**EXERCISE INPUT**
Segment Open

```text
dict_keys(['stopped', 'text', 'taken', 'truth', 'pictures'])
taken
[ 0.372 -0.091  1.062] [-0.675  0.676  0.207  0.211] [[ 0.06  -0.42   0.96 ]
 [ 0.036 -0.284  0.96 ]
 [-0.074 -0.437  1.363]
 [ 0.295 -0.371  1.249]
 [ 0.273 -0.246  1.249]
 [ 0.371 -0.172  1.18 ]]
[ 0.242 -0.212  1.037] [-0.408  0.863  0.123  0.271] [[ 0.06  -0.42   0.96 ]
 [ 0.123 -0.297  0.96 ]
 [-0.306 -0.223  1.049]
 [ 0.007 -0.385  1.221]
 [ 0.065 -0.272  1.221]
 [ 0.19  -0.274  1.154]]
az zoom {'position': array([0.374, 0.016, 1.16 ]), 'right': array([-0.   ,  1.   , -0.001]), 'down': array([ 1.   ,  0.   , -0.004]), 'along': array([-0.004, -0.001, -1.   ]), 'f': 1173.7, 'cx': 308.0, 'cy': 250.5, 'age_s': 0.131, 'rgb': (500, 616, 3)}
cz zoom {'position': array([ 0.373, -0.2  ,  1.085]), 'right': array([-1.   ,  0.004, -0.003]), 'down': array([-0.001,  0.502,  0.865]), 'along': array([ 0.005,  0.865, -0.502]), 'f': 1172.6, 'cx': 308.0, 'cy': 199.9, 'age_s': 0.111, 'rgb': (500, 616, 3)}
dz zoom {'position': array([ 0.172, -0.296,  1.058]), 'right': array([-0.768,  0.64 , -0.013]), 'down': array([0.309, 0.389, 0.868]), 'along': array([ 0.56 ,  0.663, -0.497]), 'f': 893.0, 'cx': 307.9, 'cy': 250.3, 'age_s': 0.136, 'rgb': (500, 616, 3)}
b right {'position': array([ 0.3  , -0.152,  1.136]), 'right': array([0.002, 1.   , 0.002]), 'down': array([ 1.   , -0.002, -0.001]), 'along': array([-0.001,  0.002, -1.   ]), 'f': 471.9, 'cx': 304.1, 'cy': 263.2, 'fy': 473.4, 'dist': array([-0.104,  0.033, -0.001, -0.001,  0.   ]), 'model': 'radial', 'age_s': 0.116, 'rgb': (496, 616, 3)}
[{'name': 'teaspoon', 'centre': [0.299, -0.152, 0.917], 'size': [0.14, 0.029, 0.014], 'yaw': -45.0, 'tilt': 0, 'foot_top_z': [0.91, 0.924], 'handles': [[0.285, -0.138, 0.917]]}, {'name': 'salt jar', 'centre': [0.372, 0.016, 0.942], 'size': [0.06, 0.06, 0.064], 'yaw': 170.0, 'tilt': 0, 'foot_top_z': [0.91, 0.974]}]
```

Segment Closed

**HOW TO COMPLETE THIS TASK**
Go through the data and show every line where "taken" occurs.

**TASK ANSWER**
dict_keys(['stopped', 'text', 'taken', 'truth', 'pictures'])
taken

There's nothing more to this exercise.